May 21, 2024
Buprenorphine Prescribing

Elimination of X Waiver for Buprenorphine Prescribing: A Step Forward, But Not Enough to Boost Utilization, According to New Study

A recent policy change in the United States that eliminated the need for a federal waiver for prescribing buprenorphine, a medication used to treat opioid addiction and prevent fatal overdoses, has led to an increase in the number of prescribers. However, the number of patients receiving this lifesaving drug has remained relatively unchanged, according to a new study published in the New England Journal of Medicine.

For years, doctors and other healthcare professionals in the U.S. required a special permission, known as an X waiver, to prescribe buprenorphine. This requirement was removed on January 12, 2023, due to an item in a major federal budget bill. As a result, any clinician with a license to prescribe controlled substances could now prescribe buprenorphine.

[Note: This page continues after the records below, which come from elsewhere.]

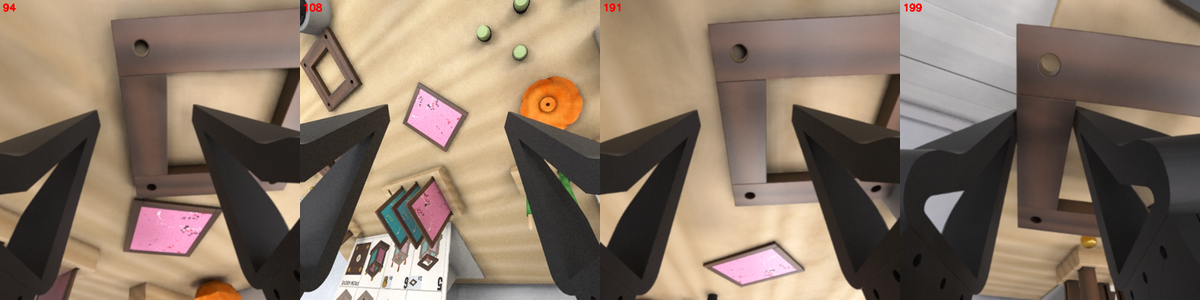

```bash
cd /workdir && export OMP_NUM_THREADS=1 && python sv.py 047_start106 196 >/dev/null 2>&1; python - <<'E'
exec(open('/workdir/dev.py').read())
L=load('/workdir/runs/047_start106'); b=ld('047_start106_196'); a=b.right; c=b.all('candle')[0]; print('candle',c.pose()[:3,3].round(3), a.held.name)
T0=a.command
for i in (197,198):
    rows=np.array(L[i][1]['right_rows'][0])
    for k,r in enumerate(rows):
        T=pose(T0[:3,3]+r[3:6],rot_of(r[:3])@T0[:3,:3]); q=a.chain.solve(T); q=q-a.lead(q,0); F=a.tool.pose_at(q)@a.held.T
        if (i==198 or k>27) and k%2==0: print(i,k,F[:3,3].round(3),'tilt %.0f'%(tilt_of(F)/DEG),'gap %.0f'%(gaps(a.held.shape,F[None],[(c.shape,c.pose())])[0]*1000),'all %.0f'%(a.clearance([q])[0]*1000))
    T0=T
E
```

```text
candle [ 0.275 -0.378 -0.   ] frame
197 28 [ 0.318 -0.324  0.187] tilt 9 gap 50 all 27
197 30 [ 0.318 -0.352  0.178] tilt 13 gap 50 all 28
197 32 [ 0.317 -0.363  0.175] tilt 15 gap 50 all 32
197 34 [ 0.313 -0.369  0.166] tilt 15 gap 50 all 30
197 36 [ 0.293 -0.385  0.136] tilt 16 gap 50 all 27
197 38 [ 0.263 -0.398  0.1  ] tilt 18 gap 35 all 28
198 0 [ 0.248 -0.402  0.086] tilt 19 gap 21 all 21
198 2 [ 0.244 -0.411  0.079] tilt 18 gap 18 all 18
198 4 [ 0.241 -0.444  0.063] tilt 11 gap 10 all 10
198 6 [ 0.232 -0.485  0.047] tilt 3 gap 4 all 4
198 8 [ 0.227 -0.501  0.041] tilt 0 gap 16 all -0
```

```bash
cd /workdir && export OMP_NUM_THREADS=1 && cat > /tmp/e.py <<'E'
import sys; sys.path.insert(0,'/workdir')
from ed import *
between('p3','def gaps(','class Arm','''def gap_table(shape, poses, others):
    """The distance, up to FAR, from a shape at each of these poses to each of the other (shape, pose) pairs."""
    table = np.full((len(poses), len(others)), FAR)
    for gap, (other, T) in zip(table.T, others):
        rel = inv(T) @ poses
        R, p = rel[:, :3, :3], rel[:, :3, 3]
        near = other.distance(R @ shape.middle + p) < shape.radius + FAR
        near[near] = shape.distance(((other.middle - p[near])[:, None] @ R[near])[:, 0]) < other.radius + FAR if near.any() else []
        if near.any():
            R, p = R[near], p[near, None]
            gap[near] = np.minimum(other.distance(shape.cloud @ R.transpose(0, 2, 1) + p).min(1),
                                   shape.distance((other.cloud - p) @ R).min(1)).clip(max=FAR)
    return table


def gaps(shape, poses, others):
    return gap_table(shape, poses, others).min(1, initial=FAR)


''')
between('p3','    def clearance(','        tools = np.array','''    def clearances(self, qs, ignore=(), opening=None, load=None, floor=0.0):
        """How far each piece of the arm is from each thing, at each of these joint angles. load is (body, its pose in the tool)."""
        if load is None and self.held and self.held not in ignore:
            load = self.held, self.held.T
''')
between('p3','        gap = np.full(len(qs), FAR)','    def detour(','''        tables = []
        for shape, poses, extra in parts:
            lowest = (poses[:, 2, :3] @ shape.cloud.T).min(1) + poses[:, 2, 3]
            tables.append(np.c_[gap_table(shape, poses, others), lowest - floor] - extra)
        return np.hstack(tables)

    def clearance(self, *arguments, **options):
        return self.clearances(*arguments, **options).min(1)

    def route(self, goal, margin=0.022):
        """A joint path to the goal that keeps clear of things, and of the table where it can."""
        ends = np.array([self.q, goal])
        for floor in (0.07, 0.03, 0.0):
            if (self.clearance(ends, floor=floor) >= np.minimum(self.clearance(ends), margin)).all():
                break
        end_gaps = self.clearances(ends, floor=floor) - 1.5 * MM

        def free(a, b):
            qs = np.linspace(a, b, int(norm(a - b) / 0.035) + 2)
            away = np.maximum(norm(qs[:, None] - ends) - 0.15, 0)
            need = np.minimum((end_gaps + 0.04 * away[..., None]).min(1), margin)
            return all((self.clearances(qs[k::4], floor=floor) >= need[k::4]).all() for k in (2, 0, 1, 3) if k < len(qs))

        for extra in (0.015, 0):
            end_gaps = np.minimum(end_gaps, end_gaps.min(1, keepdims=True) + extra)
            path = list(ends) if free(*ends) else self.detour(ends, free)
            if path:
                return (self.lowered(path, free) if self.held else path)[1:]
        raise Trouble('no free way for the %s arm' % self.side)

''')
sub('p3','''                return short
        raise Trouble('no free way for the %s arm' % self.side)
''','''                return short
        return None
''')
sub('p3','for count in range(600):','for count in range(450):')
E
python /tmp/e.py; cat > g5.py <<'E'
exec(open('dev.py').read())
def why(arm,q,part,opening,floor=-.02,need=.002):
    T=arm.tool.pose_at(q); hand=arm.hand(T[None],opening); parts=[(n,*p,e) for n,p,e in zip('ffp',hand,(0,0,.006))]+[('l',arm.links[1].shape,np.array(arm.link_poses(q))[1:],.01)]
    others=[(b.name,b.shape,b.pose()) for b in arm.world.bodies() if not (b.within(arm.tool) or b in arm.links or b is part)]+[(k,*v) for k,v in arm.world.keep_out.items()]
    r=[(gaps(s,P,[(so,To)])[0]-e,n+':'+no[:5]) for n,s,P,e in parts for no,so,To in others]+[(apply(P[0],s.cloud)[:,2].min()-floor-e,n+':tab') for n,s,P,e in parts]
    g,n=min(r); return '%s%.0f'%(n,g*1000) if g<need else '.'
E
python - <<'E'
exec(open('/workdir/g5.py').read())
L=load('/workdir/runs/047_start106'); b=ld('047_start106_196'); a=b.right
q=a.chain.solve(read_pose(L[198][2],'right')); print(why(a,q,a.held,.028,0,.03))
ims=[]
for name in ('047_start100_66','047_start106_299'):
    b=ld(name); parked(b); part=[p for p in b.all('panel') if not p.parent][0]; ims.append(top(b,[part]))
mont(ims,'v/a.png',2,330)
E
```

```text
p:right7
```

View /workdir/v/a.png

University of Michigan researchers conducted a study to examine the impact of this policy change on the number of buprenorphine prescribers and patients in the year following the elimination of the X waiver. The study found that the number of prescribers increased rapidly, with more than 53,600 clinicians prescribing buprenorphine by December 2023, up from 42,100 in December 2022.

Despite the increase in available treatment providers, the number of patients receiving buprenorphine remained stagnant. In any given month of 2022, approximately 810,000 to 830,000 Americans were prescribed buprenorphine, and these numbers changed little after January 2023.

“Our findings suggest that elimination of the federal waiver requirement reduced barriers to buprenorphine prescribing but unfortunately was insufficient to increase overall use,” said Kao-Ping Chua, M.D., Ph.D., the study’s first author.

The study also found a small increase in the number of new patients starting buprenorphine treatment in January 2023, with more than 48,200 patients starting the medication in December 2023, up from 46,500 in December 2022. However, people with opioid addiction often need to take buprenorphine daily for months to years to overcome addiction, making it essential to address the underlying barriers to accessing this medication.

The researchers believe that the stigma surrounding opioid addiction treatment and the challenges of adding new types of care and support in overburdened primary care and pain clinics may be contributing to the low number of patients receiving buprenorphine treatment.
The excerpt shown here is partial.